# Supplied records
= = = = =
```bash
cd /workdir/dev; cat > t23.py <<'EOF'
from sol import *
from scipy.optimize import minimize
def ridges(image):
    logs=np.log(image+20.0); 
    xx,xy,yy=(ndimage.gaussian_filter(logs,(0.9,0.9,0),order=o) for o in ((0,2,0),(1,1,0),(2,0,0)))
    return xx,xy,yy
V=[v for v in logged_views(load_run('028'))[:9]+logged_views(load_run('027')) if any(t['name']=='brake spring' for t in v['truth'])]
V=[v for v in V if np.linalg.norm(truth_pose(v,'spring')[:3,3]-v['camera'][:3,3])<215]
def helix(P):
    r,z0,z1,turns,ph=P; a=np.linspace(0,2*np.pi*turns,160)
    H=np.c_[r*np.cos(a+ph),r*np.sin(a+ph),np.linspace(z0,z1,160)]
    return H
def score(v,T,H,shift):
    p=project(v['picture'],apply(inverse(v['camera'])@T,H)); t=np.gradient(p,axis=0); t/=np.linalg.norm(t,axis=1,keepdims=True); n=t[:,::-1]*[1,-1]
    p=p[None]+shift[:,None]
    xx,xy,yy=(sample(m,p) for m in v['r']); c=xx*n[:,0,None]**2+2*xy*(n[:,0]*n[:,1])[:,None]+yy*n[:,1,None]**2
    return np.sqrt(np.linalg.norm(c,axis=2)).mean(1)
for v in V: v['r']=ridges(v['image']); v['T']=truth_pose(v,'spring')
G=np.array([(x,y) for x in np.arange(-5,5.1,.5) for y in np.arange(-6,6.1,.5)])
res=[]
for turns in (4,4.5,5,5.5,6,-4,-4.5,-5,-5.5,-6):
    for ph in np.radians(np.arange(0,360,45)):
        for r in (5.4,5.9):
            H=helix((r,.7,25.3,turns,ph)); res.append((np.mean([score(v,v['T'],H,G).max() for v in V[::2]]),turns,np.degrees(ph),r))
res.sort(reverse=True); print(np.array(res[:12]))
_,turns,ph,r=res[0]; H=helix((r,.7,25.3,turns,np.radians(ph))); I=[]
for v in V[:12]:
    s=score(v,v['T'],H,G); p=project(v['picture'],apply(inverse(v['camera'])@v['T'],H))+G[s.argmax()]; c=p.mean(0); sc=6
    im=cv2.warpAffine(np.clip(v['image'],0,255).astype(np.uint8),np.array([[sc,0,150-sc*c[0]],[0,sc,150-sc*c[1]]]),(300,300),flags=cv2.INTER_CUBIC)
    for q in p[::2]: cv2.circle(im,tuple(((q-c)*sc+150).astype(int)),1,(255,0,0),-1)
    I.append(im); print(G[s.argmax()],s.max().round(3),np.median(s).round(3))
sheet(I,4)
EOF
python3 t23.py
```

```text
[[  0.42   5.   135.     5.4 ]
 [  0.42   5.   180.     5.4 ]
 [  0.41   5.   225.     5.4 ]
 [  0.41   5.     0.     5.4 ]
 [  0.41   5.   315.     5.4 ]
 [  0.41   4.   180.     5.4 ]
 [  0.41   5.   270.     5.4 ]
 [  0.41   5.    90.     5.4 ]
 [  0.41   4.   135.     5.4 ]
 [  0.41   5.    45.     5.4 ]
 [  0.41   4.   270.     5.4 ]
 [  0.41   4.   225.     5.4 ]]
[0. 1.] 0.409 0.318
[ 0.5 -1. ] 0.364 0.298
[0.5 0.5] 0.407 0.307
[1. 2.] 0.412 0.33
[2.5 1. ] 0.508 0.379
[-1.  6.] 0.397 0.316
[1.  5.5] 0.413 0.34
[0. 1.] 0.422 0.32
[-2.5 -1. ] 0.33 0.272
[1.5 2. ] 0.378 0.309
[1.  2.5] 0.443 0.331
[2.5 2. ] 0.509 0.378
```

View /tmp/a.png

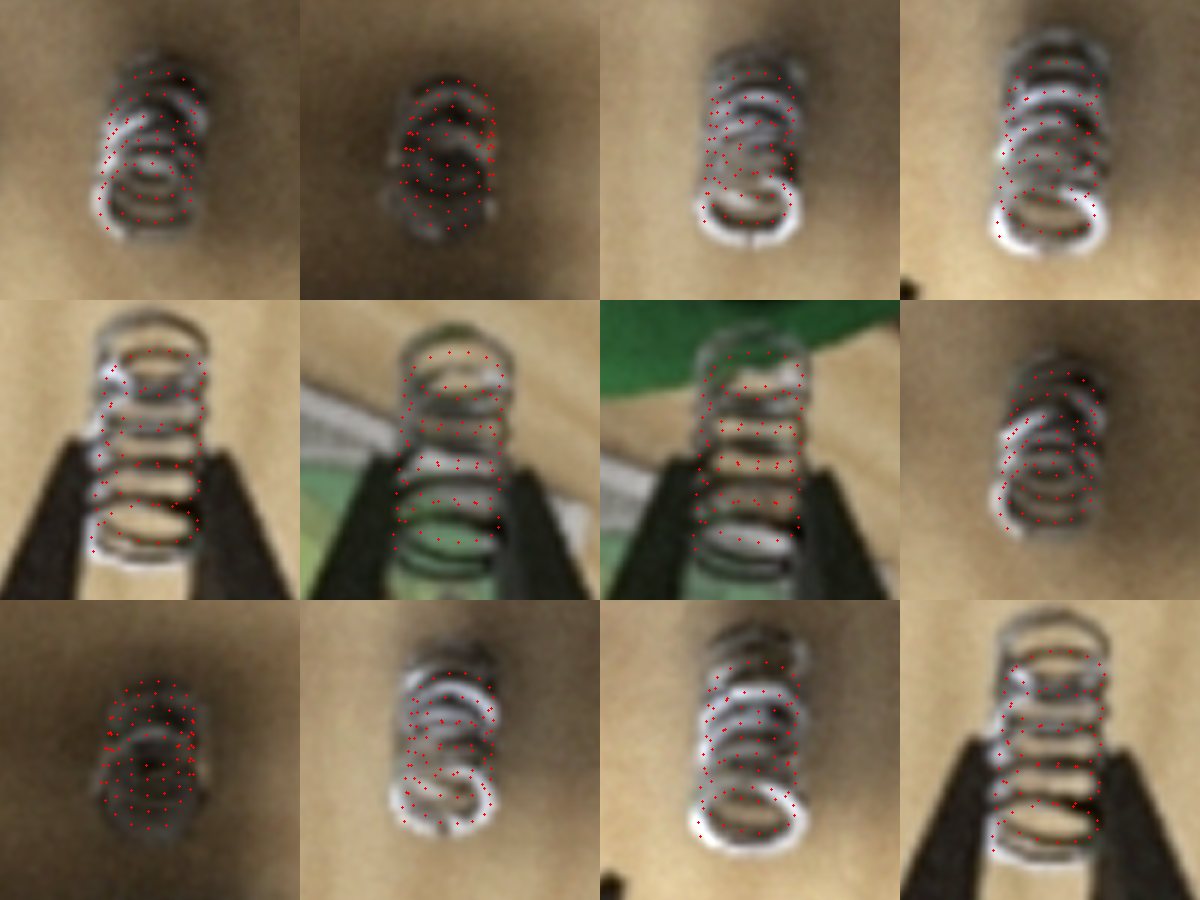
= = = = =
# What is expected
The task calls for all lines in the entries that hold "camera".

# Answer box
V=[v for v in V if np.linalg.norm(truth_pose(v,'spring')[:3,3]-v['camera'][:3,3])<215]
    p=project(v['picture'],apply(inverse(v['camera'])@T,H)); t=np.gradient(p,axis=0); t/=np.linalg.norm(t,axis=1,keepdims=True); n=t[:,::-1]*[1,-1]
    s=score(v,v['T'],H,G); p=project(v['picture'],apply(inverse(v['camera'])@v['T'],H))+G[s.argmax()]; c=p.mean(0); sc=6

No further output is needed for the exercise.